In 1935, the government officially changed the country’s name from the Western term “Persia” to “Iran,” its historical name and one long used domestically.
After the Nazis rose to power in 1933, and especially after Germany launched World War II, German soldiers and diplomats actively sought to influence strategic and economic developments in Iran, India and the Arab Middle East, Efrati said. “Among the goals of Germany’s 1942 summer offensive in the Soviet Union was to capture the Caucasus and from there invade Iraq and Iran, in hopes of severing supply routes into the Soviet interior.”
Was Reza Shah sympathetic to Germany?
“Yes,” Efrati said. “Unlike Britain or the Soviet Union, Germany did not have a record of intervening in Iran’s internal affairs or occupying its territory. Reza Shah sought to learn from Germany in political management and industrial technology. He also wanted to reduce trade with the Soviet Union. By 1940–1941, nearly half of Iran’s imports came from Germany, and 42% of its exports went there.”
Did this affect the Jews living in Iran?
“Iranian Jews, during the rule of Reza Shah and later his son Mohammad Reza Pahlavi, enjoyed many rights and freedoms they had not previously experienced, including relative cultural and religious autonomy, economic opportunities and political rights,” Efrati said. “They also benefited from the Pahlavi dynasty’s more secular domestic policies. The Iranian government informed the Germans that it viewed Iranian Jews as fully assimilated into broader Iranian society.”
Efrati also noted that many Polish Jews reached Iran.
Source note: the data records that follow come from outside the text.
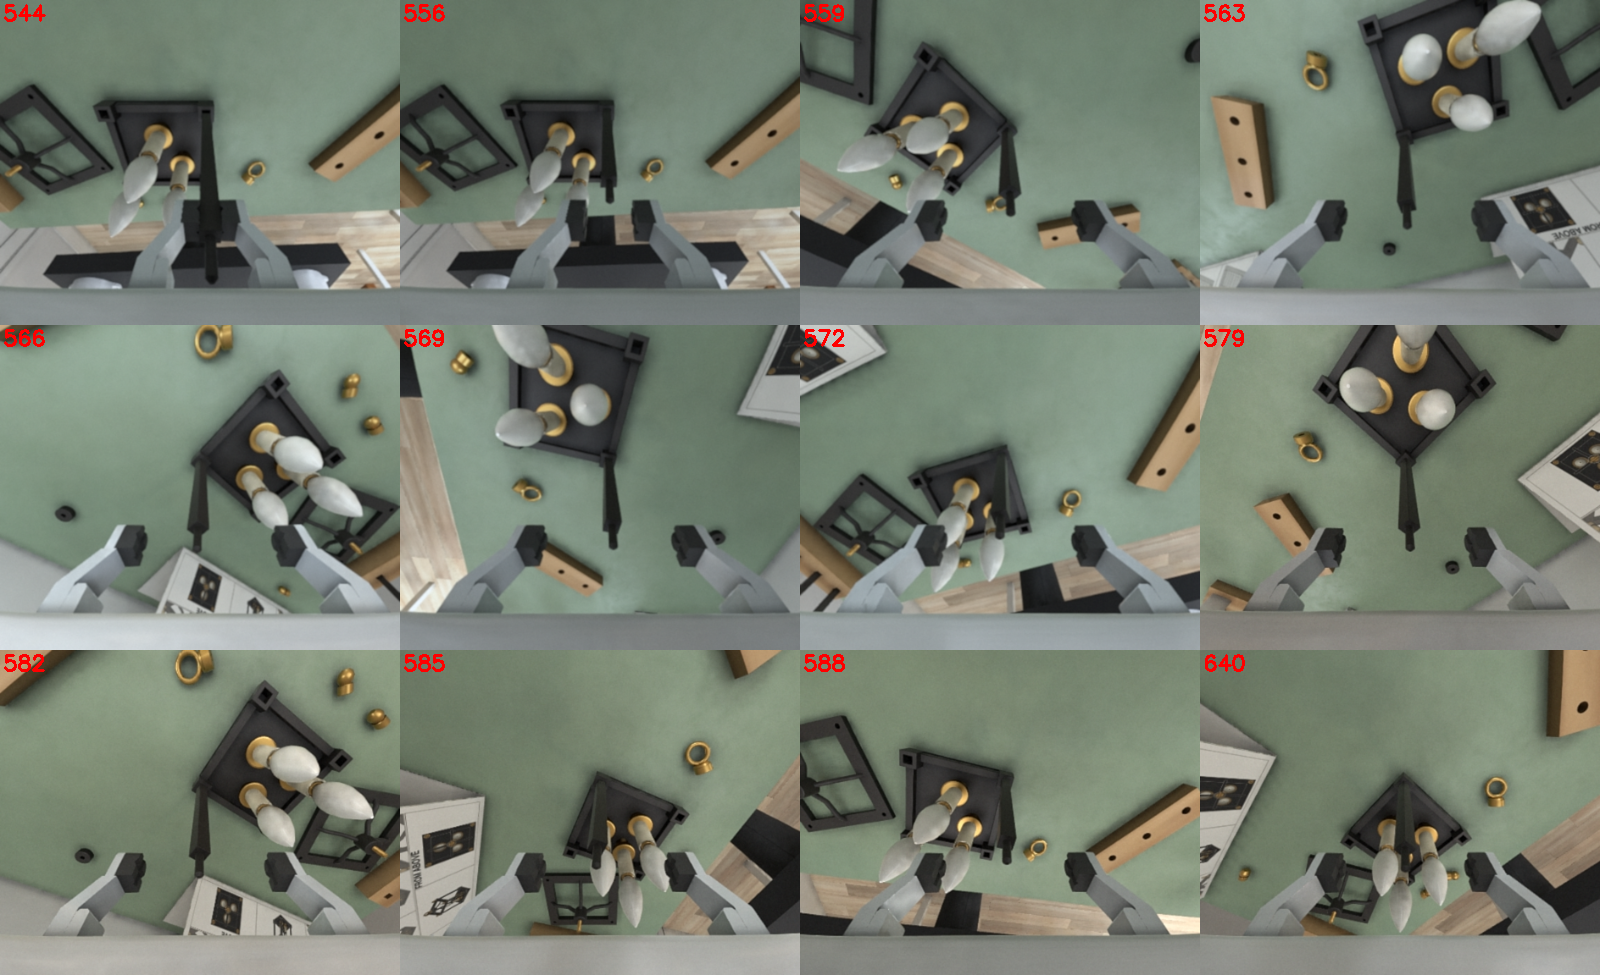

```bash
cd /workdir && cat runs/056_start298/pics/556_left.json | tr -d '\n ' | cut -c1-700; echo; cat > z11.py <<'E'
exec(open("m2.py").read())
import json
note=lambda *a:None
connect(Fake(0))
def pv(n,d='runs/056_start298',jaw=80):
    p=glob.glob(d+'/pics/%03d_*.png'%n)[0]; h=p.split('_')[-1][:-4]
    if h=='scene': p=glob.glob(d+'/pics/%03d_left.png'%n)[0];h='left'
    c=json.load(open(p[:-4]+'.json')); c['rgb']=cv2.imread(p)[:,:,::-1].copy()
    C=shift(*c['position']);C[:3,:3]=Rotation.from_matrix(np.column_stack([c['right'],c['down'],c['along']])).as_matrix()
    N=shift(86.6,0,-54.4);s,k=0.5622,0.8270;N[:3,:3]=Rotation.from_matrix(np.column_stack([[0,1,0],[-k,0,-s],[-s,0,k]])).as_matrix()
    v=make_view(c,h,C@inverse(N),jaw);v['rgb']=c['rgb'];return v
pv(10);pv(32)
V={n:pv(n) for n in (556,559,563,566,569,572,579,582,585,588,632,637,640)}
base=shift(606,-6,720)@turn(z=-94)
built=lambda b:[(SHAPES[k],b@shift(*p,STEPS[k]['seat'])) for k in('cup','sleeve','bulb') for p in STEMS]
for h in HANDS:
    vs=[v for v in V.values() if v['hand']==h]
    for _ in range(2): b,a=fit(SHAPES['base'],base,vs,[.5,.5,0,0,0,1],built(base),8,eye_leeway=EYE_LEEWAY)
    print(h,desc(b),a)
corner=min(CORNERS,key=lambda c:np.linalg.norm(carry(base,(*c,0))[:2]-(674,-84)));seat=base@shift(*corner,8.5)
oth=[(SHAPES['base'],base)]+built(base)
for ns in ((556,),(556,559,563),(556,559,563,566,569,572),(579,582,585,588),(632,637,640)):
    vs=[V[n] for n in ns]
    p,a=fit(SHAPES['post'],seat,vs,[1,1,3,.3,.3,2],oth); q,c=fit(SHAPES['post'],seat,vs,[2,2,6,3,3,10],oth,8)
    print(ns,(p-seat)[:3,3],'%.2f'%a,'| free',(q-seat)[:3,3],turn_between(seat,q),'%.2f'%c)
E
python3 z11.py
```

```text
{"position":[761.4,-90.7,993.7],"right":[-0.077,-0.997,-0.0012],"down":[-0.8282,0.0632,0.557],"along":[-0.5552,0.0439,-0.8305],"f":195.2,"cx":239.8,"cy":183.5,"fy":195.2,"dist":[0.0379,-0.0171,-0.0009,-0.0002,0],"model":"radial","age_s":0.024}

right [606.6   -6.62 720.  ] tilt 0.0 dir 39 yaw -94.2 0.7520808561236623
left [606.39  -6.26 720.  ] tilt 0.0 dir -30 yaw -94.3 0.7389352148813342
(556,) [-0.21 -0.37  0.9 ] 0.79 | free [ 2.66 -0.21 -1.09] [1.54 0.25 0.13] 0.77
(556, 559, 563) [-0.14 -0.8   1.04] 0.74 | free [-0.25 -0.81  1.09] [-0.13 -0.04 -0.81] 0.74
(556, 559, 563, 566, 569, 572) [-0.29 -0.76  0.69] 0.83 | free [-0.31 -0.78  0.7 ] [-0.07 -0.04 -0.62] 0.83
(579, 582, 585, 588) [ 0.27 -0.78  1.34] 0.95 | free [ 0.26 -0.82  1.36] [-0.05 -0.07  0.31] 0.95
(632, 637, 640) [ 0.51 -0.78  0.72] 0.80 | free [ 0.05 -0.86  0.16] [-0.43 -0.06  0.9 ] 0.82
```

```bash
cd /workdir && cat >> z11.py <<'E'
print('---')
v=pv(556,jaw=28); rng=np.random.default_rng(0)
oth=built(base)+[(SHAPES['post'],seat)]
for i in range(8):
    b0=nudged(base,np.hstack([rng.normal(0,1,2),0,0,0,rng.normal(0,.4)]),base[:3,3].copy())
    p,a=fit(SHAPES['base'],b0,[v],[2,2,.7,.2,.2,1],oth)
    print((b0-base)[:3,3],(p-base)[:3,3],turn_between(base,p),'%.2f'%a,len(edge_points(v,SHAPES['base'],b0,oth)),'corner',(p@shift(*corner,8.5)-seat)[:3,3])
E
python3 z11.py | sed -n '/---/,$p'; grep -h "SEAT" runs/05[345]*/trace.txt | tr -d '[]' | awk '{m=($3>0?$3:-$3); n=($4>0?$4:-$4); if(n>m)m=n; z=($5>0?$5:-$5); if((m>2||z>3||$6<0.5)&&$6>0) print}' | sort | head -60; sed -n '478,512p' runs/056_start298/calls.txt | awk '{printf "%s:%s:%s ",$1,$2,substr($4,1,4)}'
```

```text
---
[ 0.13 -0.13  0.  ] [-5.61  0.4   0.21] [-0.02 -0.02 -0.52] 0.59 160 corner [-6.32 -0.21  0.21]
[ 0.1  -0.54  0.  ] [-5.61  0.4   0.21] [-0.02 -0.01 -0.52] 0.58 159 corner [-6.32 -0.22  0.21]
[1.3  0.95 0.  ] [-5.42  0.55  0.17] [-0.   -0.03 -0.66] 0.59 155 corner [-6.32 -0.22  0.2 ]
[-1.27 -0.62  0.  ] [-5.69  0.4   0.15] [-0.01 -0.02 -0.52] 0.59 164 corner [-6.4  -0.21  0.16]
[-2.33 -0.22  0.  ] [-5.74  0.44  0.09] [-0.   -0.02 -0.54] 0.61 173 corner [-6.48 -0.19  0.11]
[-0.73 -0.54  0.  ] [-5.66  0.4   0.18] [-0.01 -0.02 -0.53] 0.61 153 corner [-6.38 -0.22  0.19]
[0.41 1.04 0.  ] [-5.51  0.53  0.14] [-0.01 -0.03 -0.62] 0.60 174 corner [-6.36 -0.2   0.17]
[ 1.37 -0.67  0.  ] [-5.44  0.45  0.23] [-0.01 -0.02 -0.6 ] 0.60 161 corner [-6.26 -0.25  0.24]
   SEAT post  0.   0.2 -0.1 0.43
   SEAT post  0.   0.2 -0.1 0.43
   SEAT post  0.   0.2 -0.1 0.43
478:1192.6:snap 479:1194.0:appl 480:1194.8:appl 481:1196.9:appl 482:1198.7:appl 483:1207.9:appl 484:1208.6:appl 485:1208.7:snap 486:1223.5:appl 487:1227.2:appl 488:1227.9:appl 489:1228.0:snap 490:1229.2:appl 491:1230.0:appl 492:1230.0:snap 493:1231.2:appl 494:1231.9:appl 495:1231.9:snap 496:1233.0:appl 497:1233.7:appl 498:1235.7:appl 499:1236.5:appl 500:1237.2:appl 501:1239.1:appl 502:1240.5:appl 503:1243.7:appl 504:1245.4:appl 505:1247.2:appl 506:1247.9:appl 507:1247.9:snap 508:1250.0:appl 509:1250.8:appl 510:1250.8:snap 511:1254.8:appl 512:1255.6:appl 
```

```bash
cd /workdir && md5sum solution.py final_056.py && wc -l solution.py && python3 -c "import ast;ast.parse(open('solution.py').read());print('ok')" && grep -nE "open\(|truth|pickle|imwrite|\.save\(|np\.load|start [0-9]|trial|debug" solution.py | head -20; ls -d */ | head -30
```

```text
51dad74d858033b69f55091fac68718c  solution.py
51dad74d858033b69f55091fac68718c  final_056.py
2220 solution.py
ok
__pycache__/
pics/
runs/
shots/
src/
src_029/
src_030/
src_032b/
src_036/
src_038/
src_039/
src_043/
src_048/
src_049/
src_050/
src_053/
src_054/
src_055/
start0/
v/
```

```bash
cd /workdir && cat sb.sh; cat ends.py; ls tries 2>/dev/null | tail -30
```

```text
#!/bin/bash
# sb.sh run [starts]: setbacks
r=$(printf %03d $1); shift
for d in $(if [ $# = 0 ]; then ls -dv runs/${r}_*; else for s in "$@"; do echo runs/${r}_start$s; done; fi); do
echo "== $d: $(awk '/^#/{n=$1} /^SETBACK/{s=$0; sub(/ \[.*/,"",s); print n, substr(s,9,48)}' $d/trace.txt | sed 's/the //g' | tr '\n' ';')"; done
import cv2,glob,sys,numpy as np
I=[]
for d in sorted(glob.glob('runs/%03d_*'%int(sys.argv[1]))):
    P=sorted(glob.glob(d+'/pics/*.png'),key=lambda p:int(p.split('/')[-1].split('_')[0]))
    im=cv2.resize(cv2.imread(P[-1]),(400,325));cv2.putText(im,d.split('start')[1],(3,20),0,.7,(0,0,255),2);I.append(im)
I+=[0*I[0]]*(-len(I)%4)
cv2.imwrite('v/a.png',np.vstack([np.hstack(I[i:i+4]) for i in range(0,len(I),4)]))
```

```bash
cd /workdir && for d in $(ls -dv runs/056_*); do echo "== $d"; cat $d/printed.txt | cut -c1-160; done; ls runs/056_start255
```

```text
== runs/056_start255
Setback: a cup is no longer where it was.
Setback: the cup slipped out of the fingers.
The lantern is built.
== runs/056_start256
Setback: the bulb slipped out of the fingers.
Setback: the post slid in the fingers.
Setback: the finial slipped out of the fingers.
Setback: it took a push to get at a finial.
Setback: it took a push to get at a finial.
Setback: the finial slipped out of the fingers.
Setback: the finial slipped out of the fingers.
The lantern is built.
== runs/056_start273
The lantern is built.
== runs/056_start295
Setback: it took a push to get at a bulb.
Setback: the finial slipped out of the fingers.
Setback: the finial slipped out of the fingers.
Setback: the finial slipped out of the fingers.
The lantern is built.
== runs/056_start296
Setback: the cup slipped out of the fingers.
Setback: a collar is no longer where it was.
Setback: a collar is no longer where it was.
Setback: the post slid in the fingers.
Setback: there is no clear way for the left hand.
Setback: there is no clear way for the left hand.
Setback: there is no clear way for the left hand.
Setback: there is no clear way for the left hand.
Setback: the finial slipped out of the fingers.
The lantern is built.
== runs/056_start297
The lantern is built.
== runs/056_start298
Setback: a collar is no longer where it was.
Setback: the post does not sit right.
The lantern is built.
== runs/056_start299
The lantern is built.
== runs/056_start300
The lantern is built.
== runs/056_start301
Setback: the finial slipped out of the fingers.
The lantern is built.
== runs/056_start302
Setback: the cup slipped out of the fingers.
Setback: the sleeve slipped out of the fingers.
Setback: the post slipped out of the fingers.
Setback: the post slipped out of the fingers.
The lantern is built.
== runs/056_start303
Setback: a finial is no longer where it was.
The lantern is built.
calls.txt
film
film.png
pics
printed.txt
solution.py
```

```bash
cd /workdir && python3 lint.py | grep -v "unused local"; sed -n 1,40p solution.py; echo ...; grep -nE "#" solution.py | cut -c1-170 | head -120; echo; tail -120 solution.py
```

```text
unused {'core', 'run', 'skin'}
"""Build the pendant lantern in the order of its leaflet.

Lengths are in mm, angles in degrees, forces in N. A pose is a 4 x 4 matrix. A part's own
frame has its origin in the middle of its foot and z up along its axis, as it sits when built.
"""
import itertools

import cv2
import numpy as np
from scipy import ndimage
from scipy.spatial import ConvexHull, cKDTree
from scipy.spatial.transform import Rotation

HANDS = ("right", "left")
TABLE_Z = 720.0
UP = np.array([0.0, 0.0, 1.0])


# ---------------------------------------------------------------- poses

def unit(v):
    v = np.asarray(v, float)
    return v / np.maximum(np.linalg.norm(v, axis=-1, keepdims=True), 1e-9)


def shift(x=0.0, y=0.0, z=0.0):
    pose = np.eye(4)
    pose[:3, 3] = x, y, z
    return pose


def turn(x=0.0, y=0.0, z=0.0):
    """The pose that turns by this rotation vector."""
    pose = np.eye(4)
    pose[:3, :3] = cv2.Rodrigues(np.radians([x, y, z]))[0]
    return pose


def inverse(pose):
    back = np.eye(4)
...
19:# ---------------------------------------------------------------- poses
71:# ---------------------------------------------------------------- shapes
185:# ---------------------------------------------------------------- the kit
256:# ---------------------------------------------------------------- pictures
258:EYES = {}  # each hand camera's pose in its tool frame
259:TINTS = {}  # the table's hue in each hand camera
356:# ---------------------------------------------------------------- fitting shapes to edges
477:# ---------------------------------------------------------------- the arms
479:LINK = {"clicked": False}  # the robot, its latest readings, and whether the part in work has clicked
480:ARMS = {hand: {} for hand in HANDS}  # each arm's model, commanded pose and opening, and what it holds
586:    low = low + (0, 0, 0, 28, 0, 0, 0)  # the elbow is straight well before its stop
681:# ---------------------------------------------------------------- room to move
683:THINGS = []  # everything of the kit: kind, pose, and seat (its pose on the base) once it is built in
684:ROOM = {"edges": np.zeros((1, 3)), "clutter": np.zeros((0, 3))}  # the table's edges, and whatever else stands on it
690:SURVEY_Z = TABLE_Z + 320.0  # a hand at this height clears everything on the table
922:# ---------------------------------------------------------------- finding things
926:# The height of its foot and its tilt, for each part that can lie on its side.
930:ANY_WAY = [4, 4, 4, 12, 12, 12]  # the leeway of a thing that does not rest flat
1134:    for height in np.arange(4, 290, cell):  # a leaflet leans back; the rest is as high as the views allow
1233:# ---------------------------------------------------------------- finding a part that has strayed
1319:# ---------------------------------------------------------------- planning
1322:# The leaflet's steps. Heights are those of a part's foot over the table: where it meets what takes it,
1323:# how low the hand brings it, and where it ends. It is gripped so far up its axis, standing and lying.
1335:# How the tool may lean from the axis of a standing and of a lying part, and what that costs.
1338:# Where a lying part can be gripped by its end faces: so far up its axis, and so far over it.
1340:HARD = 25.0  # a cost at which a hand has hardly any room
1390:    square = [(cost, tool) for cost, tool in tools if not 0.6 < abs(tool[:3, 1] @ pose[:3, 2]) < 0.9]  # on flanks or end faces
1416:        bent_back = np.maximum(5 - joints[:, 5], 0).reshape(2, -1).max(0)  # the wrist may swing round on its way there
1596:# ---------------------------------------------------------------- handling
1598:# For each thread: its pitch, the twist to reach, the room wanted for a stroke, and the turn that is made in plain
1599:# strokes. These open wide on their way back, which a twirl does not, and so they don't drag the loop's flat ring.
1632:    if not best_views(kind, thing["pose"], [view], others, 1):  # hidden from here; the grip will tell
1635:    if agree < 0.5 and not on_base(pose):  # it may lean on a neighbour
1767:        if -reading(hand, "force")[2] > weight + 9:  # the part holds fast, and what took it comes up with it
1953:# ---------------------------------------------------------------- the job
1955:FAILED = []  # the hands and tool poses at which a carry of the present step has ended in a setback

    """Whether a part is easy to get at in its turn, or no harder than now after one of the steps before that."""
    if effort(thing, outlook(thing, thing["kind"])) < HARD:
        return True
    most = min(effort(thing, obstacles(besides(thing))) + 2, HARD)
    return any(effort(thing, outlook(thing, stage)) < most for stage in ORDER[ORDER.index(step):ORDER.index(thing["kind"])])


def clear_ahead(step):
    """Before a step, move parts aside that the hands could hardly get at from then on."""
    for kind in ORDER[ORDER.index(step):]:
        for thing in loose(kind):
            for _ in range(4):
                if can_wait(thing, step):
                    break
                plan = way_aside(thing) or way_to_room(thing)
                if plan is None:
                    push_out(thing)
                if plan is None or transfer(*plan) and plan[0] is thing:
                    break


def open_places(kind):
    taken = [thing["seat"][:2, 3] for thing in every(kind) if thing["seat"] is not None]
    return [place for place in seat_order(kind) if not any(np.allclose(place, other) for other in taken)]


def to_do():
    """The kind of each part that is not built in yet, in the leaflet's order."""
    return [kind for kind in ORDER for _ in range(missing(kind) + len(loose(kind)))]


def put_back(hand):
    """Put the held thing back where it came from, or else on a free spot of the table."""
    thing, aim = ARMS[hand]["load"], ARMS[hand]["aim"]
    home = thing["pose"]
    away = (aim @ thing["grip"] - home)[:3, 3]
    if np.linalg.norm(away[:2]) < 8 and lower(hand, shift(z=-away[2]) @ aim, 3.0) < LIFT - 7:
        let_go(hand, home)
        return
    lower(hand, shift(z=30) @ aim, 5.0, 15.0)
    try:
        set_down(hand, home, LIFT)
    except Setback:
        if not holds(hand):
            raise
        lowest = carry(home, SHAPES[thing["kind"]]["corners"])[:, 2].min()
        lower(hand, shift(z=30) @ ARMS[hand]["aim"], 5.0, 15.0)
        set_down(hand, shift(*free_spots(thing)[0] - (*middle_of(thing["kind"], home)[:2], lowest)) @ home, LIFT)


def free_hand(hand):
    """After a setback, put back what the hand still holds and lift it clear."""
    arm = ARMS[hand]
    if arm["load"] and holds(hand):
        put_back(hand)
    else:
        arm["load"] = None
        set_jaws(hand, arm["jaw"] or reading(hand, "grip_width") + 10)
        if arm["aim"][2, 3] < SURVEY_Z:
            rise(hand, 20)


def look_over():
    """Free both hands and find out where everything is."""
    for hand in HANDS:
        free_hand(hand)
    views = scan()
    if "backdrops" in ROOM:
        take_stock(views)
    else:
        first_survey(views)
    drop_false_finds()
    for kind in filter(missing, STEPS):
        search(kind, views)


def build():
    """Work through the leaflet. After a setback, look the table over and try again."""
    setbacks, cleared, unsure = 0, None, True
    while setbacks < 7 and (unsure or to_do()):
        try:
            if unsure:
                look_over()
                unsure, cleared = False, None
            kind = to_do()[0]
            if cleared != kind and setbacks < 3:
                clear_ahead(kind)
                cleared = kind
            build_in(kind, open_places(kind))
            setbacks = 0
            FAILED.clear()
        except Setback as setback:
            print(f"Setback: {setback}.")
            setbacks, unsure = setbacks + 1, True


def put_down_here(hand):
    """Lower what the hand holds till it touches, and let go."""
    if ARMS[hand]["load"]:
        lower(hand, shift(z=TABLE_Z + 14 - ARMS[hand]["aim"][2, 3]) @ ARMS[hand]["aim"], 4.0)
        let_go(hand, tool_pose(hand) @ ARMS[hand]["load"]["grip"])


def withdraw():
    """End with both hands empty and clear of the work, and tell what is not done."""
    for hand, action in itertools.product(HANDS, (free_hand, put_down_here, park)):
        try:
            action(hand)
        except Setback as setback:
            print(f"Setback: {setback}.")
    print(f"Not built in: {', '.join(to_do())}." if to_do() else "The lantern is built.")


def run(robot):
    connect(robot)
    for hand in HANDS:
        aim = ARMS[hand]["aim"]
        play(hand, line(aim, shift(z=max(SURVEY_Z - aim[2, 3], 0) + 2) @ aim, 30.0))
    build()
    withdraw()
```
Of the 116,000 Polish refugees allowed to leave the Soviet Union in 1942 — where some had fled in 1941 or been deported in 1939–1940 — many passed safely through Iran on their way to British-controlled Mandatory Palestine or to Britain. Some joined British military units.
From neutrality to the Allied camp
Reza Shah declared Iran neutral at the start of World War II, wary of both Soviet and British ambitions. Despite the economic benefits of ties with Germany, he viewed it as overly committed to expansion and racist ideology.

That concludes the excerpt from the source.